Participants had a mean viral load of 4.61 log10 copies/ml (around 40,000 copies) and a mean CD4 cell count of 399 cells/mm3. Fourteen of 30 were antiretroviral-experienced.
The peak reduction in viral load was observed at day 9, averaging -1.23 log10 copies/ml in the 1800mg group and –1.01 log10 copies/ml in the 800mg group. Viral load rebounded slowly in the majority of patients. 42% of the 1800mg recipients experienced viral load reductions of at least -1.5 log10 copies/ml, compared to 25% of the 800mg recipients.
Adverse events and laboratory abnormalities were mild, and Bristol Myers Squibb will now move forward with refining the dose in a larger phase I/II study.
Jacobson M et al. Phase 1b study of the anti-CD4 monoclonal antibody TNX-355 in HIV-infected subjects: safety and antiretroviral activity of multiple doses. Eleventh Conference on Retroviruses and Opportunistic Infections, San Francisco, abstract 536, 2004.

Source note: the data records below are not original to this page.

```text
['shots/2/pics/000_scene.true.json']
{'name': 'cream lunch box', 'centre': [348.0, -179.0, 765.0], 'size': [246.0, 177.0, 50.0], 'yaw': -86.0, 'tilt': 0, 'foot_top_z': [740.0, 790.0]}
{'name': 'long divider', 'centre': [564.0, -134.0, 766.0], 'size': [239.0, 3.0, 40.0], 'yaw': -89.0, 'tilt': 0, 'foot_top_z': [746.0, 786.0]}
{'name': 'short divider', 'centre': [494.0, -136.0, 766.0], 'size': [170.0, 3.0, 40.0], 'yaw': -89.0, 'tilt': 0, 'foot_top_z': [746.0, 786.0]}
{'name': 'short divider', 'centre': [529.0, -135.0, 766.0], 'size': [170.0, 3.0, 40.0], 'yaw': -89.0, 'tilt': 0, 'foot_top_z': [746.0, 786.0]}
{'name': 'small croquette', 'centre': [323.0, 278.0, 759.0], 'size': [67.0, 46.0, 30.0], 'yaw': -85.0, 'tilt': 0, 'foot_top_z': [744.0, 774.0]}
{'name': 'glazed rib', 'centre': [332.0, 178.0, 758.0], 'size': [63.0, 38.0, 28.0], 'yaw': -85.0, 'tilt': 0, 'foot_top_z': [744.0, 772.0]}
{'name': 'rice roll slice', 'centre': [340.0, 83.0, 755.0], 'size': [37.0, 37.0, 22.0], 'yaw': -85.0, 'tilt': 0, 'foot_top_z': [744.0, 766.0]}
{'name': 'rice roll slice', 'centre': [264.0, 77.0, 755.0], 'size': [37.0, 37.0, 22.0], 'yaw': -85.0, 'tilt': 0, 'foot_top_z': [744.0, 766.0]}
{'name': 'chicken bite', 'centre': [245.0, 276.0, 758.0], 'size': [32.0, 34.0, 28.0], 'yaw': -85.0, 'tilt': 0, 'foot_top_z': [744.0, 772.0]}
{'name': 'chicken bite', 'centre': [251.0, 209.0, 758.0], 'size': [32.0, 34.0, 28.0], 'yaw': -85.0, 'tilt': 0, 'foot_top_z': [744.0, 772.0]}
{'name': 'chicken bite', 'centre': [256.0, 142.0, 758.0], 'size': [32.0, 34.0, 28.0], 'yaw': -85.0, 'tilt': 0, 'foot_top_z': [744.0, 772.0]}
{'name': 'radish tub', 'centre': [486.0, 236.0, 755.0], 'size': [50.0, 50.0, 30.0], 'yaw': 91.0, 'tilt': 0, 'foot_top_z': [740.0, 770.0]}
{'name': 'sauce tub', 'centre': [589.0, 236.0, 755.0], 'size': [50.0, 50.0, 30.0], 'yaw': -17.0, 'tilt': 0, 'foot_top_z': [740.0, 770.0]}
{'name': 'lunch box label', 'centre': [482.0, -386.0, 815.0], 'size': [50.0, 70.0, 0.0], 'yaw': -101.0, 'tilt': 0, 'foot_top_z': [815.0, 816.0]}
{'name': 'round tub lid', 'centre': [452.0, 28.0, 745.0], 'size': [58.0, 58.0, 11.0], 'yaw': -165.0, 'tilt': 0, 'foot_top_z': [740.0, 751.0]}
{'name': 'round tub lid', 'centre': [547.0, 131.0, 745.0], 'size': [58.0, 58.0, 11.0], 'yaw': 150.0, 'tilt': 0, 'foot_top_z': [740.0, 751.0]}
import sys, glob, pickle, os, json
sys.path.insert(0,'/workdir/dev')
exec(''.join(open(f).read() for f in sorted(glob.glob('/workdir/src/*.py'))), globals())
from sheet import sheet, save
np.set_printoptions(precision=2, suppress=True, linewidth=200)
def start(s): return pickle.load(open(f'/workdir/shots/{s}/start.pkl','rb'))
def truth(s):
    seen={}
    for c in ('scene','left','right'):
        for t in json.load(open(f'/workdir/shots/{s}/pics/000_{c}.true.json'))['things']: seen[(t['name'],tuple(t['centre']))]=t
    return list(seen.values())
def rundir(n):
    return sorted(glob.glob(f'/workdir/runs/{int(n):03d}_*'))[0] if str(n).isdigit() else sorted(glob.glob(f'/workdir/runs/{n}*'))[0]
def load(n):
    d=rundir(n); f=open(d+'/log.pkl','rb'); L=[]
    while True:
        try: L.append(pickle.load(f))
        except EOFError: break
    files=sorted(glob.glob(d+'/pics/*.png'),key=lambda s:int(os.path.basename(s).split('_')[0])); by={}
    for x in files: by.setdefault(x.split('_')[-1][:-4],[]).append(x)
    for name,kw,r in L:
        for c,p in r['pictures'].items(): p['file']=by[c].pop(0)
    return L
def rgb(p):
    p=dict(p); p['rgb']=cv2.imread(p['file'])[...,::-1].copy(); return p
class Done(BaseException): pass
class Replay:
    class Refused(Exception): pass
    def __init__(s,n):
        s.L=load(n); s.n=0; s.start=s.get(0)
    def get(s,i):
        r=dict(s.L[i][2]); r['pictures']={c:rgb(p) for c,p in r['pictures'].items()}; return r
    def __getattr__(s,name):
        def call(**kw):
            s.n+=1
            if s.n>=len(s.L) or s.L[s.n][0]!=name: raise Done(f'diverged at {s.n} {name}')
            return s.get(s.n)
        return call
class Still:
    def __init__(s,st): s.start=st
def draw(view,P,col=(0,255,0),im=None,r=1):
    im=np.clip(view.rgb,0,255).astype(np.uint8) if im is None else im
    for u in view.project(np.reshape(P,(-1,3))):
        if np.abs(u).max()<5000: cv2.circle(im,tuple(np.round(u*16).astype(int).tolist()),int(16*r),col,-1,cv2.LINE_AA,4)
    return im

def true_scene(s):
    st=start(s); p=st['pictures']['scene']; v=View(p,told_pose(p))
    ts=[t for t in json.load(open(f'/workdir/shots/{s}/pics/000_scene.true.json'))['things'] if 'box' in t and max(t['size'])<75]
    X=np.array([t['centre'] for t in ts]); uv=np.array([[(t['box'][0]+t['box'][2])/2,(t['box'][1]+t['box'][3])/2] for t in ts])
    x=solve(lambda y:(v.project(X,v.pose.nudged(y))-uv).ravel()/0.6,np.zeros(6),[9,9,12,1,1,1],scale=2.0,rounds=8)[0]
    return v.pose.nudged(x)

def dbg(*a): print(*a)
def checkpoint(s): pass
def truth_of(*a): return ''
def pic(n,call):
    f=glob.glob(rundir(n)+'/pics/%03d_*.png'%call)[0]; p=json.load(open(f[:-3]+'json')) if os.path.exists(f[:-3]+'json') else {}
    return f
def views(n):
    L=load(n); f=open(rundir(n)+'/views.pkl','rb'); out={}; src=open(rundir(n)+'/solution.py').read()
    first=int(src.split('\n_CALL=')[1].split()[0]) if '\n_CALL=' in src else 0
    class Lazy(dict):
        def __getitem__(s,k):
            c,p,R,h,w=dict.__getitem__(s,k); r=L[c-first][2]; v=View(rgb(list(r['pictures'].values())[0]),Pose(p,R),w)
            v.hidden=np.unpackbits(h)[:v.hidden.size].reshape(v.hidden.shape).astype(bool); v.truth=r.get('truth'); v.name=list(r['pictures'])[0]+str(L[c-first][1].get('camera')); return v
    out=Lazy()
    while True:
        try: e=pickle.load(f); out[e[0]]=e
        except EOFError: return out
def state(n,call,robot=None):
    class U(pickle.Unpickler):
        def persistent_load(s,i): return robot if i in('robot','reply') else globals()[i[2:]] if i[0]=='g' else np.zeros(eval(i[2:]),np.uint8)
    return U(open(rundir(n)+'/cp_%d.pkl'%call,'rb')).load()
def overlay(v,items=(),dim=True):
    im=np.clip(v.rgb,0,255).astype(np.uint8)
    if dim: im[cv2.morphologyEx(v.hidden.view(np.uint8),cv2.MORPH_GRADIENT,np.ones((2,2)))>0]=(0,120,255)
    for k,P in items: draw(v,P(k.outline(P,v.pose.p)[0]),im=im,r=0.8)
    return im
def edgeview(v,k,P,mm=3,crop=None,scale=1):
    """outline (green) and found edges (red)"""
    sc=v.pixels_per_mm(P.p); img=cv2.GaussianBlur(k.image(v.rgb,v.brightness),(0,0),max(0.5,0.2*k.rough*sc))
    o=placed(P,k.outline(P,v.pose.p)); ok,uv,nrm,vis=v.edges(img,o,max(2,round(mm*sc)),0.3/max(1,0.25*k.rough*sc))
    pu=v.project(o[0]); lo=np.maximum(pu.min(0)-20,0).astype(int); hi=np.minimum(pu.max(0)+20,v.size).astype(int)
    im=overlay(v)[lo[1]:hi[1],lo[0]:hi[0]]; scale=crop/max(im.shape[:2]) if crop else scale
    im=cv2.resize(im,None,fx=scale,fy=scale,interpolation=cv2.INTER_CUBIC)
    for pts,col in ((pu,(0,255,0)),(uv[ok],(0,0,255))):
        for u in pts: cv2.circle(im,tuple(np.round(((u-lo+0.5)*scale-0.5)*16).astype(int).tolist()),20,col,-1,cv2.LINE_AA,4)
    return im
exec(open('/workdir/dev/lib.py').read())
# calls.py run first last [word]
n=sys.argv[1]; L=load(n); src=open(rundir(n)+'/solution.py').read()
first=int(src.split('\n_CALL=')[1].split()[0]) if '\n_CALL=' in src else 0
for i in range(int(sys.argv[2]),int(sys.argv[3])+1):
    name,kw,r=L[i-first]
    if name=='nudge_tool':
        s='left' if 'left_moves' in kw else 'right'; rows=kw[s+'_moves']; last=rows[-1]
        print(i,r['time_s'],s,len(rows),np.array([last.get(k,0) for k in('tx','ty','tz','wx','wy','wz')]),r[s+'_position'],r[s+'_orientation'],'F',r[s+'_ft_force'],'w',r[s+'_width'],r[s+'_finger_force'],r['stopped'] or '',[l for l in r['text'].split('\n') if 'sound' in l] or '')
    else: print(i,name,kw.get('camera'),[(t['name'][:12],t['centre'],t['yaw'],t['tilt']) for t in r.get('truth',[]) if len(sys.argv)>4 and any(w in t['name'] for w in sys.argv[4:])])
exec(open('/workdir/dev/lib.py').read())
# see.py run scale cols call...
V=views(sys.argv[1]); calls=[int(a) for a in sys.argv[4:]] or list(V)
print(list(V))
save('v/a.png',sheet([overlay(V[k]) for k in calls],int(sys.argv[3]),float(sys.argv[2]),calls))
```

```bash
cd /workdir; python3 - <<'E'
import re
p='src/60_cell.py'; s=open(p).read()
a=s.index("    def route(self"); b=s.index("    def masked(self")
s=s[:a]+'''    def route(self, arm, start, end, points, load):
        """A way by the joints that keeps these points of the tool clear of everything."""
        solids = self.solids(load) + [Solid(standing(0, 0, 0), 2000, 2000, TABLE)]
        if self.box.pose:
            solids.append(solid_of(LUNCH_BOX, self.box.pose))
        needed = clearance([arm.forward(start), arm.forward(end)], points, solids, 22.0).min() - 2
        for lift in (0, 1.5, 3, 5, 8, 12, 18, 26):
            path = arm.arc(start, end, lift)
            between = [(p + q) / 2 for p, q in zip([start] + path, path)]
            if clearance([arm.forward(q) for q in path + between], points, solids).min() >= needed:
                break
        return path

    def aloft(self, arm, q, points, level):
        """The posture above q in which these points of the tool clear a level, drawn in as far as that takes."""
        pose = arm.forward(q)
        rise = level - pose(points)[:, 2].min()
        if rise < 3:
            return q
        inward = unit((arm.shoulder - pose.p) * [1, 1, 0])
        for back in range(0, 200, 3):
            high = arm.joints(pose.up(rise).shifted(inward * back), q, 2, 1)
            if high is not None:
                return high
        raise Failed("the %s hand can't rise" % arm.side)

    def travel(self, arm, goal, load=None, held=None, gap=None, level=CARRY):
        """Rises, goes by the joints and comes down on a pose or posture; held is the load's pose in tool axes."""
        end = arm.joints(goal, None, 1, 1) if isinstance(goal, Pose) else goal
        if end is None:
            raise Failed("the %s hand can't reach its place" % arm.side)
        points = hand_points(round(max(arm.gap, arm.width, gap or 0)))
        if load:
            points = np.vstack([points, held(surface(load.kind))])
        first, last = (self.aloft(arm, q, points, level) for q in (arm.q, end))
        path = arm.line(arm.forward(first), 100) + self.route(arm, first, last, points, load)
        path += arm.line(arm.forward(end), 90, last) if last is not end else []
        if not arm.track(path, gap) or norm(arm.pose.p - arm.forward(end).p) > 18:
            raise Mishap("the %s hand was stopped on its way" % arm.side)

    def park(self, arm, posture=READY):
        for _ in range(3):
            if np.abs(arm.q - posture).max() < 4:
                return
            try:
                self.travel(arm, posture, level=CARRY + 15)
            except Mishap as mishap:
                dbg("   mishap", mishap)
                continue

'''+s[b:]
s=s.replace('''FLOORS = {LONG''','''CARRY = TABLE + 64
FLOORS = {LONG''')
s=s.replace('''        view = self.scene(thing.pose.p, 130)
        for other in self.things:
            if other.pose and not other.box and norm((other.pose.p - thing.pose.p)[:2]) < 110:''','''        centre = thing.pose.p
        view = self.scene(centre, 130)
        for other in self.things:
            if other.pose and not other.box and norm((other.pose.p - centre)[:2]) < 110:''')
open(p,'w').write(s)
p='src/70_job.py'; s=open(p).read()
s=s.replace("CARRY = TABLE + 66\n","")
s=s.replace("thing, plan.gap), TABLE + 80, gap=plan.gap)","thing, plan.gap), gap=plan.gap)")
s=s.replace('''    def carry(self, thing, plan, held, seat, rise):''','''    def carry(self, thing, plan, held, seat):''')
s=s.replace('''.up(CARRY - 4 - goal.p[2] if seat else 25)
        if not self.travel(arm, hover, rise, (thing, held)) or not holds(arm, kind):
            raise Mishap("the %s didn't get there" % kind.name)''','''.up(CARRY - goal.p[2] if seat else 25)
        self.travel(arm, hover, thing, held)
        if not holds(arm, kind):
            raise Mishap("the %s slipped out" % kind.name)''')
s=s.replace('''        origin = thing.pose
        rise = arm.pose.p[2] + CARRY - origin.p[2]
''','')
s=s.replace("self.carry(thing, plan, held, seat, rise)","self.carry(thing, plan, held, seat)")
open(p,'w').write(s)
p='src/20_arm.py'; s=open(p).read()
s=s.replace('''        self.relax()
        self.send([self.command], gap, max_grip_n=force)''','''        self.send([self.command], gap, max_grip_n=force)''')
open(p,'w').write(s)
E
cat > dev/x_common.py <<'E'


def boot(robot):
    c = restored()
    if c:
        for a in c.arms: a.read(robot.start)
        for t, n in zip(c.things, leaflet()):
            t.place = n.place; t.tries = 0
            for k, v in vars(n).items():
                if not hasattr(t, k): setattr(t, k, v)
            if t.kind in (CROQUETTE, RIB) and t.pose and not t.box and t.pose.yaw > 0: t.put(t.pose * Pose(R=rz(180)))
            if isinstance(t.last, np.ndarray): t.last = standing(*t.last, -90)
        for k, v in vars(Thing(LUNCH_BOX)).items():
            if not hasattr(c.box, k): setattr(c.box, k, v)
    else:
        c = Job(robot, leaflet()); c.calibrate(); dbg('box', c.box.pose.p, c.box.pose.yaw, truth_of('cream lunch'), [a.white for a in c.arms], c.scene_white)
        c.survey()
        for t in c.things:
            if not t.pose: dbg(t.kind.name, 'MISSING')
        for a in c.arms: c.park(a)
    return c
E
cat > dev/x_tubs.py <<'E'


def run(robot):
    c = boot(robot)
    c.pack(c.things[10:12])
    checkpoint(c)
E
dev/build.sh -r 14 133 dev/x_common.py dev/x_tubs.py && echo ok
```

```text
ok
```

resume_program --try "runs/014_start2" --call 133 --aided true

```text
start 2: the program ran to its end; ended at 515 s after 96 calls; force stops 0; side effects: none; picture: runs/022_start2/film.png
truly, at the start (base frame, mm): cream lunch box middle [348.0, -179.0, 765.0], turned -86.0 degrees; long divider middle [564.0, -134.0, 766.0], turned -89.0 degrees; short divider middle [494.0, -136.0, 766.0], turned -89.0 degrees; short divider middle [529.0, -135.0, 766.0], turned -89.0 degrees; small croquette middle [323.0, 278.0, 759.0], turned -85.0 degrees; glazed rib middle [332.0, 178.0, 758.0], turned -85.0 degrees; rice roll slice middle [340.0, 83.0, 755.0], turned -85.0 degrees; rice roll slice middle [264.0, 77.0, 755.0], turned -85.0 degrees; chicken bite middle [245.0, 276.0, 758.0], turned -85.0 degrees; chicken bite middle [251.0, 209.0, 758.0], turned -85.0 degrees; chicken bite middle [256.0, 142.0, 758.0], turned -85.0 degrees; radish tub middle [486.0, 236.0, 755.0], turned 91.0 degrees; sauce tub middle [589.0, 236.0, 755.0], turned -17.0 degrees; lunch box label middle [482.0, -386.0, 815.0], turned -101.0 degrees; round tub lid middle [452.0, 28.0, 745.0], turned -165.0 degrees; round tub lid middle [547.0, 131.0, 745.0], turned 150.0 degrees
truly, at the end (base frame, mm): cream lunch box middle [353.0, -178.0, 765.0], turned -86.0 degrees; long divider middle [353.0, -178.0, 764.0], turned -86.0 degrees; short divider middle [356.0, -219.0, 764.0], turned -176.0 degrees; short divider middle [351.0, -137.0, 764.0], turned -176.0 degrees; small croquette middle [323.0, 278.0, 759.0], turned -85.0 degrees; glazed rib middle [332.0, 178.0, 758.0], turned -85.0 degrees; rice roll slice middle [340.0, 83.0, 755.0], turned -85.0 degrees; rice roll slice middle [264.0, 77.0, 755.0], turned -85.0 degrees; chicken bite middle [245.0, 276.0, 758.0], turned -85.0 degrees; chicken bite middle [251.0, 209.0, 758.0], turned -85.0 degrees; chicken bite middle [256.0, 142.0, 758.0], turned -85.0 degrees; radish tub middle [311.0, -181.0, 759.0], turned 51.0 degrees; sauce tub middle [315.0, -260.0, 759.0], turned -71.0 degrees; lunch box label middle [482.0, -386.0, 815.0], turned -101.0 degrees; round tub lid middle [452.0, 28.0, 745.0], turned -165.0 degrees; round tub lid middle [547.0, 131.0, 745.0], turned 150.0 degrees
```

Schurmann D et al. SCH D: antiviral activity of a CCR5 receptor antagonist. Eleventh Conference on Retroviruses and Opportunistic Infections, San Francisco, abstract 140LB, 2004.
Hanna G et al. Antiviral activity, safety and tolerability of a novel oral small molecule HIV-1 attachment inhibitor BMS-488043 in HIV-1 infected subjects. Eleventh Conference on Retroviruses and Opportunistic Infections, San Francisco, abstract 141, 2004.